Keep in mind that I am only an egg, and I am putting my intuition and experience with similar languages to mind. Perl6 might be doing things differently than I expect.
On 11/22/06, Anatoly Vorobey <[EMAIL PROTECTED]> wrote:
To add some more confusion to what Yuval wrote: In general, it doesn't seem to be very clear how inner (lexically) subs see their enclosing lexical environments. Possibly I'm simply very confused, in which case un-confusing me would be much appreciated. Here're some code snippets. { my $x = something(); if $x==1 { ...code... } } In this case, when the inner block is entered from the outer as part of execution, it's pretty clear how the inner block can see $x. There can be many separate pads (local lexical environments) for the outer block (for instance, if the outer block's a sub that recursed on itself) with different values of $x, but only one of them was current just now before we entered the inner block, and we can definitely arrange that it be found as the inner block's ::OUTER.
My experience with other statically typed by extremely flexable languages is that the pads tend to be arranged in (possibly interconnected) linked lists. In this example, I see potentially three pads linked by the time ...code... is called: One containing the local variables defined in ...code..., one containing the visibly defined $x, and one visible outside that scope. A reference to $x in ...code... will traverse the linked list until it finds an $x, presumably finding the one defined in the sample code.
With a closure, that works fine, too: { my $x = something(); return { $x++; } } As the inner block is cloned, the right pad for the outer block is at hand, and $x can be copied from it (as a reference) to the snapshot being built for the inner block.
Er, that's not how I see it. When {$x++;} is evaluated as a closure, it is for all intents and purposes a function, with its own linked-list of pads. The head pad in the list contains nothing, and the next pad (the outer pad belonging to the function) contains $x. Since the head pad survives the call, and it has a reference on the outer pad containing $x, that outer pad survives as well. However, since nothing else points to it, the value of that particular $x is only visible to invokers of the closure returned.

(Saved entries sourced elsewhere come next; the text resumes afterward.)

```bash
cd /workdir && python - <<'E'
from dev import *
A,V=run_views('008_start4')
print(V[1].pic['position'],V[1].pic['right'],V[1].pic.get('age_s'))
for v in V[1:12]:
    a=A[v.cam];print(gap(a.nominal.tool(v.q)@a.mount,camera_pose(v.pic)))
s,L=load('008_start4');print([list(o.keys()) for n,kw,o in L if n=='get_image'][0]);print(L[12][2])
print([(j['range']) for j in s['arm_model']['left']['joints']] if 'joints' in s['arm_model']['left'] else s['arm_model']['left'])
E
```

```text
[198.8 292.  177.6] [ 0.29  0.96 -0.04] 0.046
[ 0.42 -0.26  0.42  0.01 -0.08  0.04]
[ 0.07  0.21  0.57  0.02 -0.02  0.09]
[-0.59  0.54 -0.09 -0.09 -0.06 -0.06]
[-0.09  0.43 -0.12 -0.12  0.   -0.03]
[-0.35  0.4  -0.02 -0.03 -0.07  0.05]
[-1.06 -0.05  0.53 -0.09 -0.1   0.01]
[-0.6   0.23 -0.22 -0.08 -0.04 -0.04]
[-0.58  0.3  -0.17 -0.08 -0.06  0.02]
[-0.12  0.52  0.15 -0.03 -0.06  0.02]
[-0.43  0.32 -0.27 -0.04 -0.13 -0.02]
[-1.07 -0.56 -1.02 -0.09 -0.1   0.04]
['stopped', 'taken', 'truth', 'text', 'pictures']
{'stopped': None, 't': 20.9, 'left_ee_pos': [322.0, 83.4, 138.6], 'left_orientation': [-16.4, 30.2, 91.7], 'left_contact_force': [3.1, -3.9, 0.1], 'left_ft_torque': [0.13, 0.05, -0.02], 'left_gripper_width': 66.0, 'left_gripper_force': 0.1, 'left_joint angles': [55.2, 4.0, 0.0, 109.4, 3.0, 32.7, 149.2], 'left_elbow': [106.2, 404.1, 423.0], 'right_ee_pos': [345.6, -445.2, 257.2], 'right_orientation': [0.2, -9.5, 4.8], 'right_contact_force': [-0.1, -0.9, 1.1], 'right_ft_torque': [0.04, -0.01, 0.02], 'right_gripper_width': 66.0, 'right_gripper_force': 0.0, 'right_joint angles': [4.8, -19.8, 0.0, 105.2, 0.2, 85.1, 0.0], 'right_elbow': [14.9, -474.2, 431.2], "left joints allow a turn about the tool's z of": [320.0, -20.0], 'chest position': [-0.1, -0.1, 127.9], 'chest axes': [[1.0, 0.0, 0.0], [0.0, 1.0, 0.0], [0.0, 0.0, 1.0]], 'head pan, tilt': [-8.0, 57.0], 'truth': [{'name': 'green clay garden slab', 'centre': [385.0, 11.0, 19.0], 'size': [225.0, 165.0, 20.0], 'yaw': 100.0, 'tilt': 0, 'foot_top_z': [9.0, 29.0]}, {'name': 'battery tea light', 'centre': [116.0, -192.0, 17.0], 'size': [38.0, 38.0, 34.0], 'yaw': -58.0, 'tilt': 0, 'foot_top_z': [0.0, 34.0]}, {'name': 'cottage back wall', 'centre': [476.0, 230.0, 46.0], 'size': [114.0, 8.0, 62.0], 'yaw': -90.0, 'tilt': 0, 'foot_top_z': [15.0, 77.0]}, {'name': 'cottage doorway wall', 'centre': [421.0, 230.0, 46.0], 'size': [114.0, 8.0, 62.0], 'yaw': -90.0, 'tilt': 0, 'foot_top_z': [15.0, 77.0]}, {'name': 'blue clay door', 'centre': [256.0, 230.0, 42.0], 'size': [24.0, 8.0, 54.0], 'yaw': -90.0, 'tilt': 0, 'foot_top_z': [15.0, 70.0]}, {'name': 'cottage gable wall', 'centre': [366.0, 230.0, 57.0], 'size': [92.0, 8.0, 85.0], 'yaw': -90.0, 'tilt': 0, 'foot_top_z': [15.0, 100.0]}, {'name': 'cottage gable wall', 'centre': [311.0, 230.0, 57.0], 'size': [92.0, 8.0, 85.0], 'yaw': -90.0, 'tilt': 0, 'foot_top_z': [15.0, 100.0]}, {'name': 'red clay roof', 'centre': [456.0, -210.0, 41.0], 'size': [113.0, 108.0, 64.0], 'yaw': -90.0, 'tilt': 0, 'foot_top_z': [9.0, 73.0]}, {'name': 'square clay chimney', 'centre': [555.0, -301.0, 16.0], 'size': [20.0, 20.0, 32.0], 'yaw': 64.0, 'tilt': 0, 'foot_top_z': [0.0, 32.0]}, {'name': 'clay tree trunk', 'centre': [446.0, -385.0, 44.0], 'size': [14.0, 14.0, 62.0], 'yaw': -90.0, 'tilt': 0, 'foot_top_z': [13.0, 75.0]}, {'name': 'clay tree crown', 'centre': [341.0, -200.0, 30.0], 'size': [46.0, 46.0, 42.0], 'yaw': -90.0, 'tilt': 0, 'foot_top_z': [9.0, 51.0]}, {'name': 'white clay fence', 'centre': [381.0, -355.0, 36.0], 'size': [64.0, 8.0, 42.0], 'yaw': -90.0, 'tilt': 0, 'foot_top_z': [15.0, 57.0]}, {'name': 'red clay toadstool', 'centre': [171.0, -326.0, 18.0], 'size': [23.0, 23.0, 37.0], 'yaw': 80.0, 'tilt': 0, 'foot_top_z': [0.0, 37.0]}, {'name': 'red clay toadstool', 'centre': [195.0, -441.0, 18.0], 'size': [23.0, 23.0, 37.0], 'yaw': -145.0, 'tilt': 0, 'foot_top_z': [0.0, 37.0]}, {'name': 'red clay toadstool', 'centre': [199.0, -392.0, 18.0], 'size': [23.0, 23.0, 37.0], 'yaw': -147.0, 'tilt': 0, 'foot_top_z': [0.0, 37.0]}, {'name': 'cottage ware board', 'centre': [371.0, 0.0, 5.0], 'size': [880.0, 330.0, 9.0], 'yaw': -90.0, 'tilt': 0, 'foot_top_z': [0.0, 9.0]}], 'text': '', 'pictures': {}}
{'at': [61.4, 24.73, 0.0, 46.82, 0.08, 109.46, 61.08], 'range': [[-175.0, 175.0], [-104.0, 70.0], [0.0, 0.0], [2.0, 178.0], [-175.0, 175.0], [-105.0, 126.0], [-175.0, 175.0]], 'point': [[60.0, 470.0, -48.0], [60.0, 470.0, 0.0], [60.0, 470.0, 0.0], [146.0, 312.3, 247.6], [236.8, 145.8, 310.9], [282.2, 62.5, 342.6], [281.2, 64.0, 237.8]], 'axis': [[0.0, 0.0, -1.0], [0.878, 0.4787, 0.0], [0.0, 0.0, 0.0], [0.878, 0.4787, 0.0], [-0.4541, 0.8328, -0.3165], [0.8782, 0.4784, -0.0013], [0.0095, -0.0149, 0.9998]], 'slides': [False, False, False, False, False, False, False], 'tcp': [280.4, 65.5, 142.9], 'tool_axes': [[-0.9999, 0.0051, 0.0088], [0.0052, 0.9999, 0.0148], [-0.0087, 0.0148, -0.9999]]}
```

But what about inner named subs? { my $x = something(); sub foo { $x; } } &foo is visible outside the outer block because it's a package variable. Presumably at compile time the block of foo was compiled to a Code object, and &foo in the current package now points to that Code object (or actually the Routine object storing the Code object inside it, but the difference doesn't seem to be relevant here?). All this happens before runtime starts. Now we call foo() from somewhere far away. What's it going to see as $x? Certainly not anything meaningful, because the assignment to $x might not even have run by now (if it's a part of a sub that was never called), or it may have been run in many versions.
If I understand things, the sub foo {$x;} is not actually compiled into a callable function until run time. At which time, a pad containing $x exists, which can be referenced by sub when converting {$x;} into a Code object bound to the package variable foo. My suspicion, without testing, is either (a) sub foo {$x;} in that context doesn't actually define a package variable; (b) running that block twice will redefine the package variable foo to the new defintion (i.e., the new pad list); or (c) the redefinition will give an error for redefining a function.
So it seems safe to say that foo() should see undef here as the value of $x (perhaps because its idea of ::OUTER is really the compile-time version of the outer pad). Now how about this:
I disagree. foo should either be undefined (because the sub foo {$x;} hasn't been run yet) or foo() should have the value of something(), since it is pointing to an $x that was given that value.
{ my $x = something(); sub foo { $x; } foo(); } Presumably in this case we do want foo() to see the right $x, current at the time. How can it find that pad as its ::OUTER? More importantly, if in the example when foo() is called from far away it sees $x as undef, how can the following work at all (I'm assuming it should work)? At package-level: my $x = 1; sub foo { $x; } Now we call foo() from a different package and we expect it to see $x==1. But how is the situation different?
It's the scope. The basic scoping rule I expect, regardless of actual implementation, for a lexically scoped language, is that a variable should refer to the closest lexically scoped variable declaration of that name. In all these cases so far, that would be to the $x declared in the lexical scope the definition of foo is in. I would expect that this would work: my $x = 0; sub foo { ++$x; } sub bar { my $x = 0; return {++$x;} } sub baz { my $x = 0; sub quux { ++$x; } } print foo(); # 1 print foo(); # 2 print bar()(); # 1 print bar()(); # 1 quuux = bar(); print quuux(); # 1 print quuux(); # 2 baz(); print quux(); # 1 print quux(); # 2 I figure one of us is wrong, and we've stated exactly what we think should happen, so either way, someone will correct one of us.